Finally, I’m sorry but I find the suggestion that “Vagaries of vocabulary, syntax, and context "force" meanings” pretty facile. The word ‘vagaries’ should tip you off to the root of the problem. That’s like saying, ‘somehow language speaks for itself, but don’t ask me to spell out exactly how.’ Of course I’m not saying that a particular linguistic utterance can be interpreted in any old way, that there aren’t any *constraints* in interpretation. Nor am I saying that syntax and semantics don’t matter. A sentence like ‘the cat is on the mat’ has a pretty straightforward interpretation and you won’t be much argument about what it means. But this is a very simple declarative sentence whose propositional content can be laid bare simply by translating it into predicate logic and specifying a model to serve as a semantic interpretation. I’m talking about something like the 14th Amendment which does not admit of such a straightforward treatment. If it did, there would be no need for the courts to go through the trouble of distinguishing different levels of scrutiny, etc.

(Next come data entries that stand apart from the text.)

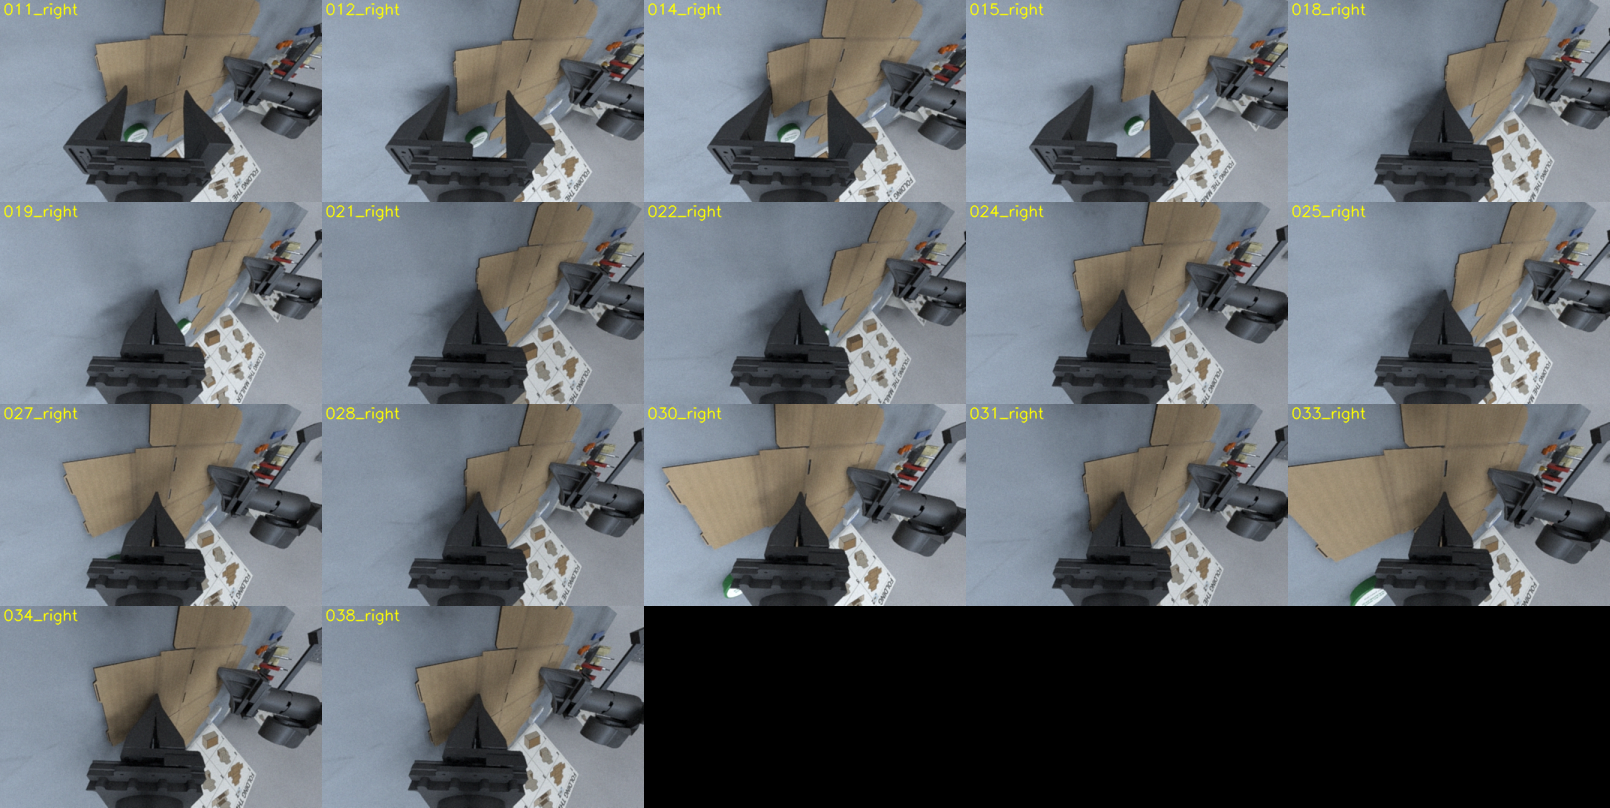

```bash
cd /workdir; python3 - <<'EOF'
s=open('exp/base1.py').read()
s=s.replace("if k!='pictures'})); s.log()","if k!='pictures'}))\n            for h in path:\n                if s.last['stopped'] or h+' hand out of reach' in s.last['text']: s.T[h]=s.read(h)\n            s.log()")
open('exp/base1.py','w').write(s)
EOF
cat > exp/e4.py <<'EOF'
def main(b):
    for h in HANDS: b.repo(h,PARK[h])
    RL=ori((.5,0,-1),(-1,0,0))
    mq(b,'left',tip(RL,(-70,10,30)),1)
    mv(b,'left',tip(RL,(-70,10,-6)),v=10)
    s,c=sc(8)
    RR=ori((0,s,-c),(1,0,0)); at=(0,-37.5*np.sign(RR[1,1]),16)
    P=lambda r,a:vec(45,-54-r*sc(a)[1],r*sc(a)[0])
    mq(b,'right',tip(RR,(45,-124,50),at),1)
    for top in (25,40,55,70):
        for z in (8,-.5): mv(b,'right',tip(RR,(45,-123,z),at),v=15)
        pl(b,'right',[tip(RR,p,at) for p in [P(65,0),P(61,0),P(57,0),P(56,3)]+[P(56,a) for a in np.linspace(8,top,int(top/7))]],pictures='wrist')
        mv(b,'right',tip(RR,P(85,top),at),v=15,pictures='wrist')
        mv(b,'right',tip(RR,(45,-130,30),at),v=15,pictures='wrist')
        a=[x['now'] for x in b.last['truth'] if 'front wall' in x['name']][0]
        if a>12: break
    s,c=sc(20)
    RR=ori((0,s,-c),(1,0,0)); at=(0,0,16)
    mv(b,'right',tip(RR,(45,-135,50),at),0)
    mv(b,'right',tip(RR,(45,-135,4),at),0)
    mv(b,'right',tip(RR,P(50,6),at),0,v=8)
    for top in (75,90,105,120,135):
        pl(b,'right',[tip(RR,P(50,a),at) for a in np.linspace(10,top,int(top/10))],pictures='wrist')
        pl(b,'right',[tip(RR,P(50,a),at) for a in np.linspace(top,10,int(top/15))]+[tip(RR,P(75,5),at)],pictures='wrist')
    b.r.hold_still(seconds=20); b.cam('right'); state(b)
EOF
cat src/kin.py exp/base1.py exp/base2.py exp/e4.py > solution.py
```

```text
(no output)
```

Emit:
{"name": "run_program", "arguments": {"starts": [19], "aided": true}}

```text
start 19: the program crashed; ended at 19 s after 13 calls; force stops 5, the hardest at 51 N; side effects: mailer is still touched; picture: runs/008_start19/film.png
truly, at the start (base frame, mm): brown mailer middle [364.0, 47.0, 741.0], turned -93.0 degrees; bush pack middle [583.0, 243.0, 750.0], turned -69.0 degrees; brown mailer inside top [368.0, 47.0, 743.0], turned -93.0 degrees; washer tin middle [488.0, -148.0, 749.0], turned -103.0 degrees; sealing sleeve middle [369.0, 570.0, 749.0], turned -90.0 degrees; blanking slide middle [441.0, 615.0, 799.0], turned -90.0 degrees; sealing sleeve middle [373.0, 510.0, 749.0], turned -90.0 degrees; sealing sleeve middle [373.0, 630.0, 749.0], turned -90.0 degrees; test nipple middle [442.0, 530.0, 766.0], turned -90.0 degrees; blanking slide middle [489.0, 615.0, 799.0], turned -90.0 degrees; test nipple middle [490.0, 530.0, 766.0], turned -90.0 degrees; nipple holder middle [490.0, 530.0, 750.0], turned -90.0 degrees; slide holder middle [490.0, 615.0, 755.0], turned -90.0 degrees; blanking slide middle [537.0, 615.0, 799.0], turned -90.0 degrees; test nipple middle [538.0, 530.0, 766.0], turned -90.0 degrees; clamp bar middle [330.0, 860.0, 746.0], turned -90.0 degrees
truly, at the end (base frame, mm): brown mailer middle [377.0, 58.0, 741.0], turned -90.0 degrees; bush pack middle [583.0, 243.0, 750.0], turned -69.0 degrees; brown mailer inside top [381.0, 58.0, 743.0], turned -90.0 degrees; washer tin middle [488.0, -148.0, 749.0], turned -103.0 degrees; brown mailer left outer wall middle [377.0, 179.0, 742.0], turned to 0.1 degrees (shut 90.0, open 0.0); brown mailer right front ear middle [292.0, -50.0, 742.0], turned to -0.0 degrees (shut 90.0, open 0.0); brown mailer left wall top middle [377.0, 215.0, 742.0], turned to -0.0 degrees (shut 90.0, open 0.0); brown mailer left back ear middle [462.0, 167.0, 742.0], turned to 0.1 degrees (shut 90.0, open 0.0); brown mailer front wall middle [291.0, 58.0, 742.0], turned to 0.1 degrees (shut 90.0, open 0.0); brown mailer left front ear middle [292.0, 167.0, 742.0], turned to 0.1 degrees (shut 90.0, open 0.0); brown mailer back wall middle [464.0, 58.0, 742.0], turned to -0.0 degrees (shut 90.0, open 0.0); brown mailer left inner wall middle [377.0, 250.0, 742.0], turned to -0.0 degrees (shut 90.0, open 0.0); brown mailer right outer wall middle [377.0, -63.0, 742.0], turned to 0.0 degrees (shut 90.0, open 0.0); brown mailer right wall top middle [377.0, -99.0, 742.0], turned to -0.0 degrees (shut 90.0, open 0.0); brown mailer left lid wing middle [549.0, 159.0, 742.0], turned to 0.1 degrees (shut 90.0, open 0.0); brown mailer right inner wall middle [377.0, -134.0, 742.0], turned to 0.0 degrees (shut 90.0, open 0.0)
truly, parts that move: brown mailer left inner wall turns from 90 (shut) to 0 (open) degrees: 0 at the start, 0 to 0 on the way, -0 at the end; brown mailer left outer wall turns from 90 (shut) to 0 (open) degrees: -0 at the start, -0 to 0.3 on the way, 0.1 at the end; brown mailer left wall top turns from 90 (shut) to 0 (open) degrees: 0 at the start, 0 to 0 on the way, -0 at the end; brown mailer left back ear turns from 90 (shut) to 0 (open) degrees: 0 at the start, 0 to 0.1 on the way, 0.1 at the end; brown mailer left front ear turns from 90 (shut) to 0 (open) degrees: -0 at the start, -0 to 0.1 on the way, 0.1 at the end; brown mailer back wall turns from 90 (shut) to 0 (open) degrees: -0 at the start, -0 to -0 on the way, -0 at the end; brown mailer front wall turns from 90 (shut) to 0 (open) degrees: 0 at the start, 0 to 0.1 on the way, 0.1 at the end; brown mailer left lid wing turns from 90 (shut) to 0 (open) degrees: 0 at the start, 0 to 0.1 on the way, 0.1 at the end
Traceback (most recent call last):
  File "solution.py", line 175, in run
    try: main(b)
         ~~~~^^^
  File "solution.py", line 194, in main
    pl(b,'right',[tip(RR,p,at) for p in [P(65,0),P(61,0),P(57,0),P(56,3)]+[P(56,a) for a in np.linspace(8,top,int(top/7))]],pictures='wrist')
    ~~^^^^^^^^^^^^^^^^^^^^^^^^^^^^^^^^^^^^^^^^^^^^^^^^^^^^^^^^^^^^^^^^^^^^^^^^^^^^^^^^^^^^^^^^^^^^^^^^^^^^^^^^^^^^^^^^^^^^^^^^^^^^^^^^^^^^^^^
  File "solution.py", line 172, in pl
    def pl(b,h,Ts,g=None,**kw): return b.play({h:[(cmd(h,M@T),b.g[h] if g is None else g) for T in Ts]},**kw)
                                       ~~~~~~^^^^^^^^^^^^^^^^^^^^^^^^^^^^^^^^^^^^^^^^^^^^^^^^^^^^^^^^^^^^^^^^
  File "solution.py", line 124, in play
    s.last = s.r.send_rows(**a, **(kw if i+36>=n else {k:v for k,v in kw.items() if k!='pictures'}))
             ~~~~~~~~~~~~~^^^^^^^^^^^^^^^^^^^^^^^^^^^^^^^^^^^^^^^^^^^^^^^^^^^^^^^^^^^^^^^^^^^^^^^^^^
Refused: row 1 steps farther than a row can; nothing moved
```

I don't think we disagree that much!

Historians and Judges spend a lot of time thinking about interpretation. You assert they have very different answers about "why"; I assert there are interesting similarities in their answers about "how." Musing on the latter is what I want you to do (especially now that you suggest you disagree with me).

Why? Because two groups that think a lot about the same practice (even, or maybe especially, if they do so for different reasons) might productively learn from one another through such musing!

So what if "they each did so for different reasons"? That certainly can't mean "there’s no need to worry too much about the implications of this similarity," especially since I care about what either can learn from the other!

As to your logical proof of my facility: I don't mind that it's a reductio ad absurdum - we can still be friends.